In the United States, lung cancer screening programs have recently commenced at many institutions primarily due to the research published in the United States, Japan and Germany. These programs all use CT imaging to detect lung nodules at an early enough stage so that treatment options can be effective. These screening programs are actively discovering solitary nodules in their population, and a significant number (up to 90% in one study) will turn out to be benign.

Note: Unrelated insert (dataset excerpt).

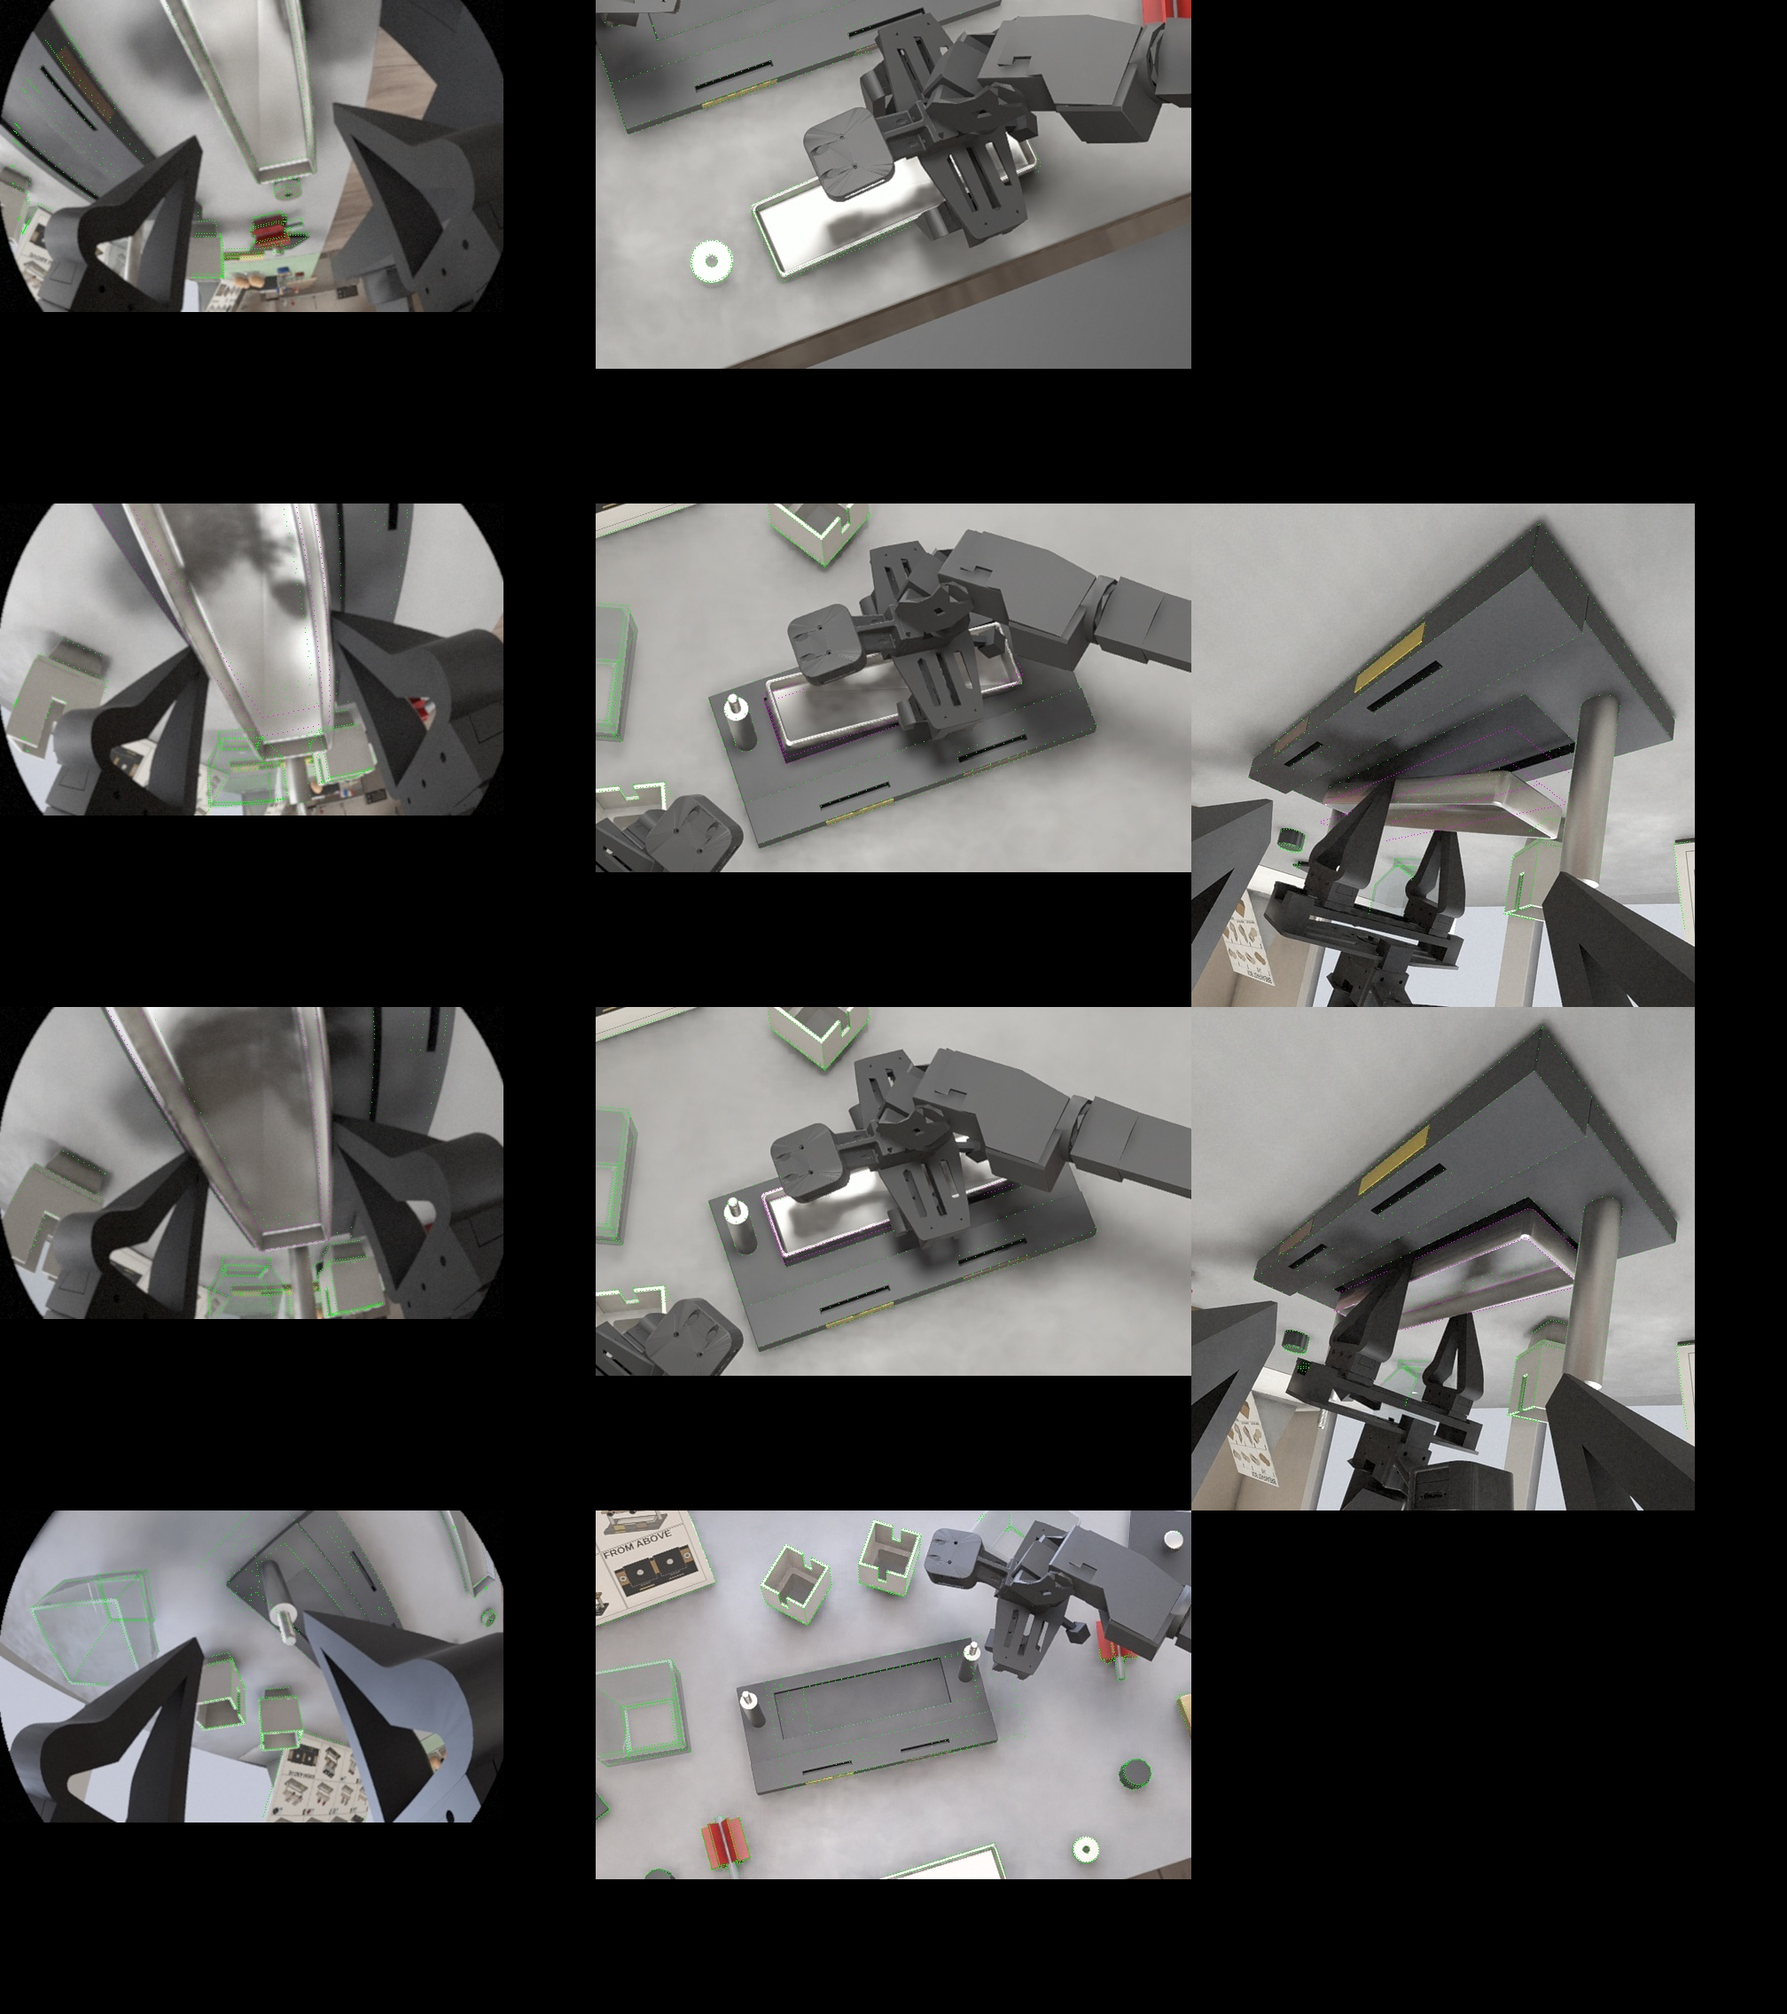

When a patient has an SPN detected, some follow-up tests will be performed to determine whether that nodule is cancerous or not. Typically, a computed tomography (CT, sometimes known as CAT) scan is used as a follow-up procedure to look for calcifications or other findings that may indicate whether the SPN is cancerous or not. If the results of that scan are not clear, then other options may include (in order of increasing invasiveness):
• Follow-up using a chest X-ray, another CT scan or, in some institutions, a positron emission tomography (PET) scan (if the nodule is > 1.5 cm in diameter). The PET scans are used to determine if the SPN has a high rate of metabolic activity that is associated with cancers. Two years of follow-up using chest x-ray or CT scans with no increase in the size is a common indicator of a benign nodule.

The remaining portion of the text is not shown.